There is no mathematical process to working out the factorising part, you just have to use trial and error.

There is however another way of solving all the quadratic equations mentioned. You can use the quadratic equation formula:

x = (- b + sprt (b2 - 4ac)) / 2a or (- b - sqrt (b2 - 4ac)) / 2a

If you are not used to shorthand, sqrt means square root. Notice the subtle difference between the two, adding or subtracting the sqrt.

Here is an example:

2p2 - 6p + 4 = 0

So a = 2, b = - 6 and c = 4

p = (- (- 6) + sqrt ((- 6)2 - 4 x 2 x 4)) / 2 x 2 or (- (- 6) - sqrt ((- 6)2 - 4 x 2 x 4)) / 2 x 2

p = (6 + sqrt (36 - 32)) / 4 or (6 - sqrt (36 - 32)) / 4

p = (6 + sqrt (4)) / 4 or (6 - sqrt (4)) / 4

p = (6 + 2) / 4 or (6 - 2) / 4

p = 8 / 4 or 4 / 4 so p = 2 or 1

This may look harder but is much quicker, easier and guaranteed to give you an answer but the other methord is longer, harder and may not always give an answer (e.g. if the answer is 78 / 13 or - 178 / 101).

The final type that I will cover is simultaneous equations. One is linear and the other quadratic. The two answers are the points on a graph where the lines will cross.

(1) y = x + 2

(2) y = x2 + 6x + 8

Knowing this infomation, substitute x + 2 into y = x2 + 6x + 8.

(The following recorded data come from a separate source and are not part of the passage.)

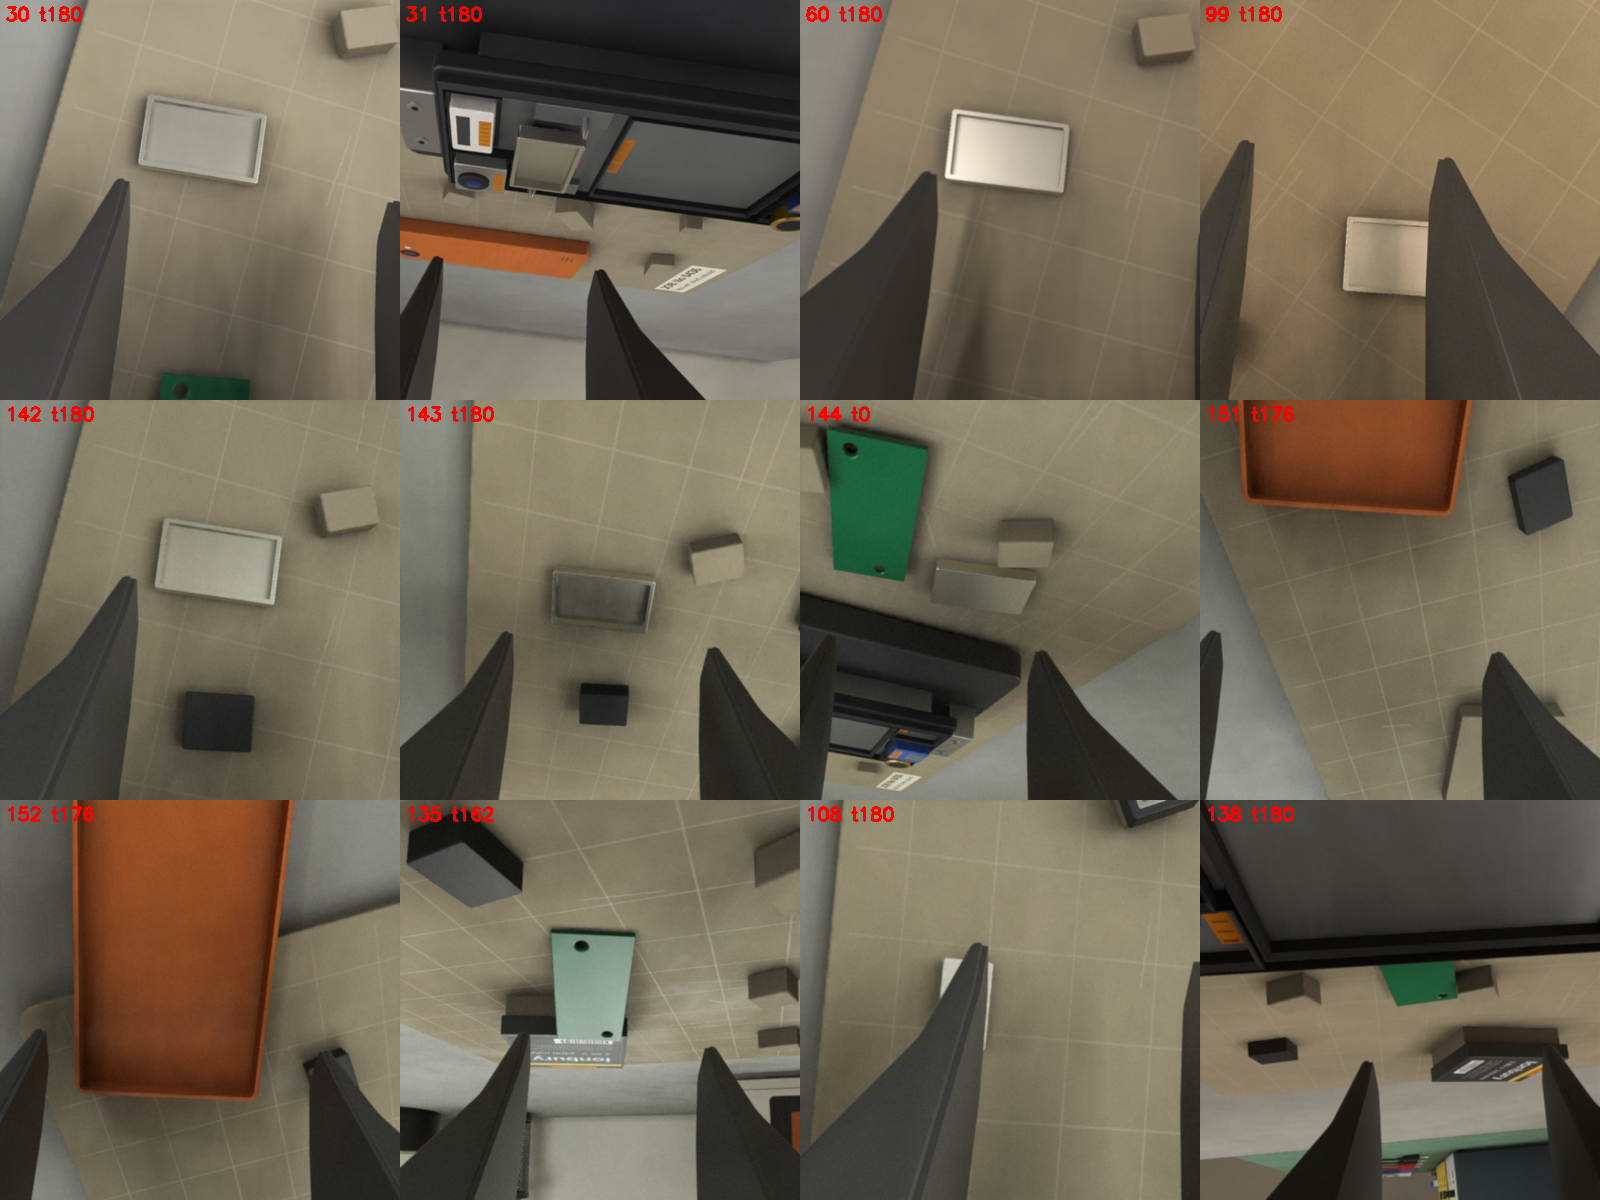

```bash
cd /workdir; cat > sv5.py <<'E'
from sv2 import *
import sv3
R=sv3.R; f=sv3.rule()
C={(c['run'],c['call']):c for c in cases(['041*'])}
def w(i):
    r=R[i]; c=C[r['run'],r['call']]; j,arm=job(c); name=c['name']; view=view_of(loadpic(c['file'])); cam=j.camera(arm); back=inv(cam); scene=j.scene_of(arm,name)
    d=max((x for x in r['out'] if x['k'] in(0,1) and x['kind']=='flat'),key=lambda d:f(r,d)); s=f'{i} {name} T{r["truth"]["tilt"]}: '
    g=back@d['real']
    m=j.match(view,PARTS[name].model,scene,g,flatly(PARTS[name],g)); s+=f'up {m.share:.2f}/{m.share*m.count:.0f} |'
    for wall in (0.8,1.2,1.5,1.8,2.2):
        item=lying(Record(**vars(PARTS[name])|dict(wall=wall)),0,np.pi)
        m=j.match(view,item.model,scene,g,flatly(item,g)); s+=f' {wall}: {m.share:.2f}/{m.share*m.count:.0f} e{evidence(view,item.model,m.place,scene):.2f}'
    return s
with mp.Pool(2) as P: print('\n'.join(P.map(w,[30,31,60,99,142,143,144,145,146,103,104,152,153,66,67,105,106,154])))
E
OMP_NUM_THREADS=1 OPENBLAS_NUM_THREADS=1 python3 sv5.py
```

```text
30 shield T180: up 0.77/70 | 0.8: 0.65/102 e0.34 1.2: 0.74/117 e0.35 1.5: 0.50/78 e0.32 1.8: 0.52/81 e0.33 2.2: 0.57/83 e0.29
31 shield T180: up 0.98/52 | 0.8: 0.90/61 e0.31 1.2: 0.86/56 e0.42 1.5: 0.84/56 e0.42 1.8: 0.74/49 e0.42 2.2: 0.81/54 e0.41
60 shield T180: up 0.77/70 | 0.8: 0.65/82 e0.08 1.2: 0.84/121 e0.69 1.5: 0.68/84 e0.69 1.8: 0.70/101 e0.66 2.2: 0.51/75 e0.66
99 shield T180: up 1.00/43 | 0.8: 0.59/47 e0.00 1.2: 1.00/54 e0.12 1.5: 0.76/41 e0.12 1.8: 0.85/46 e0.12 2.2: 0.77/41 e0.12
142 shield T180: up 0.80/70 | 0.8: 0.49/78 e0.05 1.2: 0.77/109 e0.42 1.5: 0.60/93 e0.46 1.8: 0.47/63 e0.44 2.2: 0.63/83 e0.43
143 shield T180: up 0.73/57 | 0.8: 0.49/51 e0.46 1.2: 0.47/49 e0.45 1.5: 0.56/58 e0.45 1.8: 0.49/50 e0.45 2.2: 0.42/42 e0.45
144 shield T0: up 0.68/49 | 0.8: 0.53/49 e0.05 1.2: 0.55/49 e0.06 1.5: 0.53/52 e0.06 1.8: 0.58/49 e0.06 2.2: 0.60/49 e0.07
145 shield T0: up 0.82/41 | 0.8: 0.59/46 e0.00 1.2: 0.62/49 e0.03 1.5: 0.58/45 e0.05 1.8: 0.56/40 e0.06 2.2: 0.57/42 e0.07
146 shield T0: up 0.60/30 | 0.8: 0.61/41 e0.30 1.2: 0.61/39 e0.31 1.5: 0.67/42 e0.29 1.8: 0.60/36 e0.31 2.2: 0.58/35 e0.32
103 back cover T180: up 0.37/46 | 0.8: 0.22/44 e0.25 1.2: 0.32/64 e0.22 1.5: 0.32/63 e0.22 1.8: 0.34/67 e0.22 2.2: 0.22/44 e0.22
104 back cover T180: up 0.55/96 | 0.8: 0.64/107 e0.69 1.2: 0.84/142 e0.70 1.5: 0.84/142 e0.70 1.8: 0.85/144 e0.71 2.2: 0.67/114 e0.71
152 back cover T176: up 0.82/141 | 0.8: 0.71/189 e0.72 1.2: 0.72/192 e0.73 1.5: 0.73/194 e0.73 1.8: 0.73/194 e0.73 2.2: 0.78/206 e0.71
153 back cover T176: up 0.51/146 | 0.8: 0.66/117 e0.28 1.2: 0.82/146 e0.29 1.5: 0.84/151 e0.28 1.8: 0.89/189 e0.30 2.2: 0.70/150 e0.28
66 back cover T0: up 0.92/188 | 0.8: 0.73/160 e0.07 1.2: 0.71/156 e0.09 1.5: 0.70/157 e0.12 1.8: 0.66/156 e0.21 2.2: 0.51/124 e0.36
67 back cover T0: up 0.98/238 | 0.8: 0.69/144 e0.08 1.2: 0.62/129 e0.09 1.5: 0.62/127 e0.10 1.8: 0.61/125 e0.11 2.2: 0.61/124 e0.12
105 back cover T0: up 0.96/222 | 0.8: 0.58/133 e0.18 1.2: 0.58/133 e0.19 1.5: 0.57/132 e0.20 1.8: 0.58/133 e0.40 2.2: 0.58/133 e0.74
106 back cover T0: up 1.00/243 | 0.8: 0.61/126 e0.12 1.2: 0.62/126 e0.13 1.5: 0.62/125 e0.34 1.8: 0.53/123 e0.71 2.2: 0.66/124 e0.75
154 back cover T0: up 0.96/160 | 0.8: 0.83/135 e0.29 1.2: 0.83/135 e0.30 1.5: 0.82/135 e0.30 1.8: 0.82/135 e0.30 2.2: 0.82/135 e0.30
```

x + 2 = x2 + 6x + 8 Substitute

x2 + 5x + 6 = 0 Rearrange

(x + 2)(x + 3) Factorise

x = - 2 or - 3 Work out x

Now that you know x, it's just a simple matter of shoving it into the linear equation and doing a nice little bit of simple maths!

y = - 2 + 2 or - 3 + 2

y = 0 or - 1

So x = - 2, y = 0 or when x = - 3, y = - 1

And that is where the maths will end. This is all of quadratics. I haven't shown you quadratic graphs but they're quite simple, you just have to plot every point you can so if told to plot a quadratic graph where x is between - 3 and 3, plot - 3, - 2, - 1, 0, 1, 2 and 3. The point where it crosses the x-axis is the answer! I hope this has been helpful to you. Have fun doing some maths!